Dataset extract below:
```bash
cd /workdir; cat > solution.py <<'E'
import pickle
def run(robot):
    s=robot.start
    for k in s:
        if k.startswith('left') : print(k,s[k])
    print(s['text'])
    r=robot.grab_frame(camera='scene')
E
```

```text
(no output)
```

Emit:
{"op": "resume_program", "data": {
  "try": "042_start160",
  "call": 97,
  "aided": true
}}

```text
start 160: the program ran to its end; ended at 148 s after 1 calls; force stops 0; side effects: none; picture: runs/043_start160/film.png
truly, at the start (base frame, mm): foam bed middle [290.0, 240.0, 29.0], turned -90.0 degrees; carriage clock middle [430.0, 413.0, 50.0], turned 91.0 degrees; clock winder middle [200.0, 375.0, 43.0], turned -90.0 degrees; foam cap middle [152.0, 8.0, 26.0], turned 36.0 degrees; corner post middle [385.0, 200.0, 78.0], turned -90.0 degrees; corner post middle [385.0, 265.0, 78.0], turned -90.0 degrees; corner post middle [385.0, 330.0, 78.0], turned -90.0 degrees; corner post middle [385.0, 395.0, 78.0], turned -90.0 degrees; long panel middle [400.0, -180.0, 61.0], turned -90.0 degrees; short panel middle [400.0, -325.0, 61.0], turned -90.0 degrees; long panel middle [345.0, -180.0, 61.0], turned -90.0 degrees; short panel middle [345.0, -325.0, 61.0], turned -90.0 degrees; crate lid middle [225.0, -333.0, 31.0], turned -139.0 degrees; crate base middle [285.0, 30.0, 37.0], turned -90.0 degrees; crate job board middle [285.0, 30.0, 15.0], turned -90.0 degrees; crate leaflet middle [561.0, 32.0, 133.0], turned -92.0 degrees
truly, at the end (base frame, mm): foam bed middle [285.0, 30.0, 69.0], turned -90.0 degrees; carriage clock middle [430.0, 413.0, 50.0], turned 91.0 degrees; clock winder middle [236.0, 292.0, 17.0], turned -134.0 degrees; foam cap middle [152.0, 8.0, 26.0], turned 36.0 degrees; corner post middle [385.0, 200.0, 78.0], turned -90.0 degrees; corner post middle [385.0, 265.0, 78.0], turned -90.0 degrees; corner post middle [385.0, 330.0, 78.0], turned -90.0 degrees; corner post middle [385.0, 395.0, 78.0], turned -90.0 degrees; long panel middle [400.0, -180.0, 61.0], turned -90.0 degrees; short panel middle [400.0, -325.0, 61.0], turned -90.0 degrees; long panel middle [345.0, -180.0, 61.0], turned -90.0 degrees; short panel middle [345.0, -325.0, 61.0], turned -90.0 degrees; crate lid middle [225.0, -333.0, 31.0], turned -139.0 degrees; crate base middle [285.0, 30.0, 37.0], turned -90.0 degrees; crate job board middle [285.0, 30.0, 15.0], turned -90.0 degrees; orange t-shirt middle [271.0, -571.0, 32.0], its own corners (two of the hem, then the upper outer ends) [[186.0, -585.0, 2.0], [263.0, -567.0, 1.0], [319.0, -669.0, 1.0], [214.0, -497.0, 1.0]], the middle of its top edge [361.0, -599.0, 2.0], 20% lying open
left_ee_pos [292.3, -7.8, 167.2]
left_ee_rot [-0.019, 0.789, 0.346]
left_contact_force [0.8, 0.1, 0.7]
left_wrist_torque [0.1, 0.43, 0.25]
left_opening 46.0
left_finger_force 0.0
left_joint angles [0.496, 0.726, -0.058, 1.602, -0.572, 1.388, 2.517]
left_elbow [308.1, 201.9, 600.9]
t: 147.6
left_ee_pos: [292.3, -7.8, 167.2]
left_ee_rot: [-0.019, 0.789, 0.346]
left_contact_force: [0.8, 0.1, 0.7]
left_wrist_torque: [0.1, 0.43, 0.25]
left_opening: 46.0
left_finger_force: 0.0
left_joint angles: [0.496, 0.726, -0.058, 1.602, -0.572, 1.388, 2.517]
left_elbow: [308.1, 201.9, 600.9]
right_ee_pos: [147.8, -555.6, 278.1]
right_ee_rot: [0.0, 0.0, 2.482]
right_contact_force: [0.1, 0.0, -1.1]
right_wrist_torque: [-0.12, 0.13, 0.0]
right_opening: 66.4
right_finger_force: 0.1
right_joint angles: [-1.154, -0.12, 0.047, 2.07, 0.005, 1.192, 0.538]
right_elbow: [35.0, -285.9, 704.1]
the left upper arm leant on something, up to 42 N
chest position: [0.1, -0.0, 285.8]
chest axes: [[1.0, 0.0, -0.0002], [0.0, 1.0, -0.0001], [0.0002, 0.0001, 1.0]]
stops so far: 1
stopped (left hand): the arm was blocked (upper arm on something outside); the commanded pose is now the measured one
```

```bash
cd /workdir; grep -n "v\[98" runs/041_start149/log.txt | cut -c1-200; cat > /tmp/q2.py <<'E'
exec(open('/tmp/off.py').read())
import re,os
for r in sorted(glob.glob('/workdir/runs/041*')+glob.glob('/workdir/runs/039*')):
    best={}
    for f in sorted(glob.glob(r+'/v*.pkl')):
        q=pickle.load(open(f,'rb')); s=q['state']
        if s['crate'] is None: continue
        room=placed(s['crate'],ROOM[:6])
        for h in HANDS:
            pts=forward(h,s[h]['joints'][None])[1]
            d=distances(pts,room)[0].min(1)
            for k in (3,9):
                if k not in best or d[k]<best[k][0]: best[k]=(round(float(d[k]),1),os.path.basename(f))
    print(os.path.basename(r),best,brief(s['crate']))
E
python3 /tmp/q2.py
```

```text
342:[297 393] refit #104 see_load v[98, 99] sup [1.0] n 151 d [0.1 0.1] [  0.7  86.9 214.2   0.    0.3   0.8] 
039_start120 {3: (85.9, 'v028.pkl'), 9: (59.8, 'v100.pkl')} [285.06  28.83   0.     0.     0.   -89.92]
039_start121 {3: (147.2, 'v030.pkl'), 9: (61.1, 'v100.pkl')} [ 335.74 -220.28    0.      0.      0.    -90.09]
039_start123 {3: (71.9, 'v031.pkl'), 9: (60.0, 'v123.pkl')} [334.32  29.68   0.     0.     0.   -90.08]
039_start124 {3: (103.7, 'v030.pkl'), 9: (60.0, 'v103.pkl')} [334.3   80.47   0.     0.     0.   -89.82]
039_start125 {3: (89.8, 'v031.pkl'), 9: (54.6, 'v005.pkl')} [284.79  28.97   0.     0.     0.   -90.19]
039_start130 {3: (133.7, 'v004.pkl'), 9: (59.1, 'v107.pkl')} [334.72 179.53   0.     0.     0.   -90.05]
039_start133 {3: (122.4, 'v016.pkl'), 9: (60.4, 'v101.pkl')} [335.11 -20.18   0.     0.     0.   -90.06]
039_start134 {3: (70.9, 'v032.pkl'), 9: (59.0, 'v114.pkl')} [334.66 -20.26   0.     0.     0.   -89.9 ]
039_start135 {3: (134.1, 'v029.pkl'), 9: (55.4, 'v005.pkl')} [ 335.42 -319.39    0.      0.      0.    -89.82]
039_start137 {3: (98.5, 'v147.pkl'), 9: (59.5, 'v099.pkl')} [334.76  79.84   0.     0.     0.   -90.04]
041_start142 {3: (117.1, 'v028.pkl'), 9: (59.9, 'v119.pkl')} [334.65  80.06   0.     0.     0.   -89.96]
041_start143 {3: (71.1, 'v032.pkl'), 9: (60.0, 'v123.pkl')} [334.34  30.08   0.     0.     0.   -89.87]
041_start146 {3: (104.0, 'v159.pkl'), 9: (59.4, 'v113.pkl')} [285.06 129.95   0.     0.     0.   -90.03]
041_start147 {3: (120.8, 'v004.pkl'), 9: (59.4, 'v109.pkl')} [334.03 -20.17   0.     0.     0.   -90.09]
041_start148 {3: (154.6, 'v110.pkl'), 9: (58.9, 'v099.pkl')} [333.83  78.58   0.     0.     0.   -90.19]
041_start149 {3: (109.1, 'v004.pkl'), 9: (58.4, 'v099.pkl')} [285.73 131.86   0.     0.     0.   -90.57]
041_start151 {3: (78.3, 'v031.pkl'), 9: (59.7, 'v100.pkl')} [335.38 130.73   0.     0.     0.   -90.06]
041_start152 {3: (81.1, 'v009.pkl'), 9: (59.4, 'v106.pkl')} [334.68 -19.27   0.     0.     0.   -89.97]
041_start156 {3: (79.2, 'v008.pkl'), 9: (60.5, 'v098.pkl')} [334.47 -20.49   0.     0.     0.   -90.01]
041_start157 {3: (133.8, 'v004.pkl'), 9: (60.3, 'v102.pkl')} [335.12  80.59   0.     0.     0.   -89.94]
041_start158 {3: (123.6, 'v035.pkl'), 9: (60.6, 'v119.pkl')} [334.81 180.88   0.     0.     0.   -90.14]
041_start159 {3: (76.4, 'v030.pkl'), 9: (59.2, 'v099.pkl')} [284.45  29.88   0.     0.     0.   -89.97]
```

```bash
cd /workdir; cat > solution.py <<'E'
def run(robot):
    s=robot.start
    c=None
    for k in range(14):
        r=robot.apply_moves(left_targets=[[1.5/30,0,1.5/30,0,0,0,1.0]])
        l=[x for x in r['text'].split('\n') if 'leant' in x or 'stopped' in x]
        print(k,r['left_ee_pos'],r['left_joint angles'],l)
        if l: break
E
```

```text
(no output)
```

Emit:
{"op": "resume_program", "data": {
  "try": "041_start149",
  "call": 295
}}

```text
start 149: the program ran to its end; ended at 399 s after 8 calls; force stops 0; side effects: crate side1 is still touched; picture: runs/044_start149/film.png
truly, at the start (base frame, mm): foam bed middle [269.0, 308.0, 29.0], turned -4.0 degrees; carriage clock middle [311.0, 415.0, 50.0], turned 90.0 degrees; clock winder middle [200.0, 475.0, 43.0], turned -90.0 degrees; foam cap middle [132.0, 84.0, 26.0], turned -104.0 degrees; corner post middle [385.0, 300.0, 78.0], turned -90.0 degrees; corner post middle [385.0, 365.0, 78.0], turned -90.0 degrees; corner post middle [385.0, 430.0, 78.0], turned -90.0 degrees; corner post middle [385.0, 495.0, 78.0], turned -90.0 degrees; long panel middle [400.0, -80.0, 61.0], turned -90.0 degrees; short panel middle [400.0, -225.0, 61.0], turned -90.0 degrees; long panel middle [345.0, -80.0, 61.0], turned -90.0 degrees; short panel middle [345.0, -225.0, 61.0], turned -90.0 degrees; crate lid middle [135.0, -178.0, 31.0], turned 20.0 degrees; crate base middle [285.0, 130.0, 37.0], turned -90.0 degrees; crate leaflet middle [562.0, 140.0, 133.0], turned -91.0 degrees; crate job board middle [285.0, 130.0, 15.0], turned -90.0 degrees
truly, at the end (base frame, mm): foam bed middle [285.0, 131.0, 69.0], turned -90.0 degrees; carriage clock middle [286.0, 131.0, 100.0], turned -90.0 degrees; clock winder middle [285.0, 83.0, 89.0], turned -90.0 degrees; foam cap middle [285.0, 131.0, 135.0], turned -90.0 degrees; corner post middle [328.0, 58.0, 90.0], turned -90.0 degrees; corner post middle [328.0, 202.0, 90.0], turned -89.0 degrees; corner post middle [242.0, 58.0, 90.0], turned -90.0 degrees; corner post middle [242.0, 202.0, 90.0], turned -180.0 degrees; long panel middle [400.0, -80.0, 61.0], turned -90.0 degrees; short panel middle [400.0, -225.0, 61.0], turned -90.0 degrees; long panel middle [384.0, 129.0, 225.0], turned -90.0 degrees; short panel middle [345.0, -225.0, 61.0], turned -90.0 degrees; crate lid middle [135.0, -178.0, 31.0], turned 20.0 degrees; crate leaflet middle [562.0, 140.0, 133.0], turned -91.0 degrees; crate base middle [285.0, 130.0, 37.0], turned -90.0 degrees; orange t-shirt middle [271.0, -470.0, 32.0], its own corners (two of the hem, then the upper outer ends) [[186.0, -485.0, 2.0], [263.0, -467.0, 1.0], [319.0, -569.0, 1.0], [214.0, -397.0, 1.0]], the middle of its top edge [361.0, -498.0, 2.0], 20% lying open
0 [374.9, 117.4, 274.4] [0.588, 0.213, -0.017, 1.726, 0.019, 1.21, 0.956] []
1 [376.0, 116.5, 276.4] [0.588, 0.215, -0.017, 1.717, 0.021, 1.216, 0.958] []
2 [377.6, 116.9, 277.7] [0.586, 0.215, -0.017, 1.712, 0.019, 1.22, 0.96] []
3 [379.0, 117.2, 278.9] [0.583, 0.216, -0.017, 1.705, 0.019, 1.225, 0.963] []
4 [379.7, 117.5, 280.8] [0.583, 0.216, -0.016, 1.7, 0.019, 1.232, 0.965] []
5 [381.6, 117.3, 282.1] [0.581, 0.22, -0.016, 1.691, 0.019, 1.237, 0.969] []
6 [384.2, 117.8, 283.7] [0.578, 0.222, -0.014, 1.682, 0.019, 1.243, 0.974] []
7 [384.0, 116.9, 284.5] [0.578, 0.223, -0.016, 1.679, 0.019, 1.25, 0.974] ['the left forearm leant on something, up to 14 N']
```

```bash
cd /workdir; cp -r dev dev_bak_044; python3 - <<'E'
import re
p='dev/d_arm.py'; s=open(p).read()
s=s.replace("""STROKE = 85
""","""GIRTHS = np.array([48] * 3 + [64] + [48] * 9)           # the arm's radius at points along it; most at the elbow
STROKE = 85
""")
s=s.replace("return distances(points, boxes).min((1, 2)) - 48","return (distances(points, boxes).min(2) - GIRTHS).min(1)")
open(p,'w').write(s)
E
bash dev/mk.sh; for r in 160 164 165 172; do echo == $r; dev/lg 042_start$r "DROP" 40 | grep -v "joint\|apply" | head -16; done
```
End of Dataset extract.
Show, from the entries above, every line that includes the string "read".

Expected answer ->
exec(open('/tmp/off.py').read())
p='dev/d_arm.py'; s=open(p).read()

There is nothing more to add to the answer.